Endoscopic suturectomy is associated with acceptable periprocedural outcomes compared with open surgery, with comparable rates of complications and reoperation. These findings are supported by the subgroup analysis. However, further studies focusing on craniometric outcomes are needed, as surgical procedures have shown variable results across different types of craniosynostosis.
本研究报告了作者对非综合征性颅缝早闭症手术干预的经验。他们从围手术期结果以及术后并发症和再次手术的相关风险因素方面评估了开放手术和微创内镜下缝骨切除术。本研究旨在为手术方法的决策提供见解,并为该领域未来的前瞻性研究奠定基础。
在这项回顾性队列研究中,分析了2014年至2024年在作者所在中心接受初次手术的所有非综合征性颅缝早闭症患者的病历。作者基于麻醉时间、住院时间、血液学参数、术后输血量以及头围百分位数(HCP)的变化来评估开放手术和内镜下缝骨切除术。

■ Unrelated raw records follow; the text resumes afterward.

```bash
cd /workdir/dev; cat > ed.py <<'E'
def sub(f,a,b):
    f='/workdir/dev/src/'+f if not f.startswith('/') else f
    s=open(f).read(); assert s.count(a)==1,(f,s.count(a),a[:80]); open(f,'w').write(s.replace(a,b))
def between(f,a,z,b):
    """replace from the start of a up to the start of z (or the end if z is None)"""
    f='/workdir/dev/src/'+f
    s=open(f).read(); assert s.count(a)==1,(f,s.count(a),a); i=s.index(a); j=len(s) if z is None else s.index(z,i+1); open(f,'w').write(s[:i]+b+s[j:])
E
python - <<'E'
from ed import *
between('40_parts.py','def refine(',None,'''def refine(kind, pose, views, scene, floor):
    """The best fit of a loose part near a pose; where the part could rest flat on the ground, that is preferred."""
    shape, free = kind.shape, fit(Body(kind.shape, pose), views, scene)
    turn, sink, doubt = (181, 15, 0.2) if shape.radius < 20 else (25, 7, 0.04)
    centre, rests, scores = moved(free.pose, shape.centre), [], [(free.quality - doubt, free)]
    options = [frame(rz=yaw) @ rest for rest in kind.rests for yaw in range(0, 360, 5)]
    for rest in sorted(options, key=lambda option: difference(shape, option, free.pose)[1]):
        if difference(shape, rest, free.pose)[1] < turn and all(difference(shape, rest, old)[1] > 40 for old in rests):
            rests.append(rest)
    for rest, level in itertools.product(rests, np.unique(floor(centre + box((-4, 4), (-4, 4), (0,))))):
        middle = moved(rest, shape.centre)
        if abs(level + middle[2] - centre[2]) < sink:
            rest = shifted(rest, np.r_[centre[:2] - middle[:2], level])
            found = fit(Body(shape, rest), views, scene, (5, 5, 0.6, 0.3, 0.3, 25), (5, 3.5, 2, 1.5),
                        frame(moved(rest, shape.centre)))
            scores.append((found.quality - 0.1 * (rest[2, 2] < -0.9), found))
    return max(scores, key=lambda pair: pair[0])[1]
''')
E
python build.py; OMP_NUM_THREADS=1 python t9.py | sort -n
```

对6个月以下不同类型颅缝早闭症的患者进行了亚组分析。进一步调查以确定术后并发症和再次手术的潜在风险因素。
本研究共纳入633例接受非综合征性颅缝早闭症治疗的儿科患者(281例行内镜下缝骨切除术,352例行开放手术)。这些数据表明内镜手术呈上升趋势。作者所在中心于2014年开始进行内镜手术,到2024年,75%的颅缝早闭症患者接受了该手术(p < 0.001)。与开放手术组相比,内镜组患者的麻醉时间更短(p < 0.001)、住院时间缩短(p < 0.001)且输血量更低(p < 0.001);然而,在亚组分析中输血量差异不显著。亚组分析显示矢状缝(p = 0.4)和冠状缝(p = 0.85)颅缝早闭症患者的HCP变化相当。相比之下,额缝(p = 0.03)和多缝(p = 0.04)颅缝早闭症患者开放手术后的变化更大。两组术后并发症发生率(内镜组6.4%,开放手术组4.5%)和再次手术率(内镜组4.6%,开放手术组2.8%)相当。在单因素分析中,较高体重(OR 1.07,p < 0.05)被确定为术后并发症的唯一风险因素,这可归因于手术干预延迟。冠状缝(OR 8.38,p < 0.05)和多缝(OR 23.66,p < 0.01)颅缝早闭症与较高的再次手术率相关,而增加桶状板截骨术与较低的再次手术率相关(OR 0.22,p < 0.05)。
与开放手术相比,内镜下缝骨切除术围手术期结果可接受,并发症和再次手术率相当。亚组分析支持了这些发现。然而,由于不同类型颅缝早闭症的手术结果存在差异,因此需要进一步关注颅骨测量结果的研究。